Suriye İnsan Hakları Ağı'nın (SNHR) Alıkonulanlar Dosyası Sorumlusu Nur Hatib, 26 Haziran İşkence Mağdurlarıyla Uluslararası Dayanışma Günü vesilesiyle AA muhabirine değerlendirmede bulundu.
Beşşar Esed rejimi güçlerinin 9 ay boyunca alıkoyduğu ve cezaevinde işkence gören Hatib, özgürlüğüne kavuştuktan sonra SNHR'de çalışmaya başladığını söyledi.
Hatib, "SNHR'nin belli bir merkezi yok. Suriyeli mültecilerin olduğu her yerdeyiz. Türkiye, Ürdün, Lübnan ve İngiltere'de yaşayan çalışanlarımız var." dedi.
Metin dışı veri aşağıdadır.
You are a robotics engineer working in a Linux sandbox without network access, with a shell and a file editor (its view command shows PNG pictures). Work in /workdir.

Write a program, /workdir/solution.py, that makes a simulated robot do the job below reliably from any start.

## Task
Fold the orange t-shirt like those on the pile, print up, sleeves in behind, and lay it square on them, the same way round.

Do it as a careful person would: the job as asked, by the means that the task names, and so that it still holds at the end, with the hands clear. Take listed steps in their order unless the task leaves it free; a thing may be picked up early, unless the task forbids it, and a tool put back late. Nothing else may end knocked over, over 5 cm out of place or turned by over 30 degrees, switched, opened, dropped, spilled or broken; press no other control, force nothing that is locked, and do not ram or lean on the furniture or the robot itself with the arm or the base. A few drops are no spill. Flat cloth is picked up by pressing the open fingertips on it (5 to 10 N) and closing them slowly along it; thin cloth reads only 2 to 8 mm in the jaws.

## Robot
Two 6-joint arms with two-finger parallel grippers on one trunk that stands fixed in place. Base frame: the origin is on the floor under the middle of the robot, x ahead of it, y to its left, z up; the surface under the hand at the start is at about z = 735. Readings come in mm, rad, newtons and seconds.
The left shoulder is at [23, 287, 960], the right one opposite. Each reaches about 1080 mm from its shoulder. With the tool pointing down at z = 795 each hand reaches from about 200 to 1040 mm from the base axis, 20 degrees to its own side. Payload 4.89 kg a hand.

Ağın bünyesinde alıkonulanlar dosyası altında, mağdurlara bulundukları ülkelerde ulaşmaya çalıştıklarını belirten Hatib, "Ya bizzat ya da internet, telefon üzerinden ulaşıyoruz. Yaşadıklarını belgeliyoruz. Alıkonulan kişi bizim için sadece bir kurban değil. Ayrıca bilgi kaynağıdır." diye konuştu.
Hatib, şöyle devam etti:
"(Alıkonulanların) Sayelerinde işkence yapanların da diğer tutukluların da isimlerini tespit ediyoruz. Ailelerine, mağdurların akıbetlerini bildiriyoruz. Diğer insan hakları örgütleri ile iş birliklerimiz mevcut. Tüm imkanları seferber ederek hak ihlallerini ortaya çıkarmaya çalışıyoruz."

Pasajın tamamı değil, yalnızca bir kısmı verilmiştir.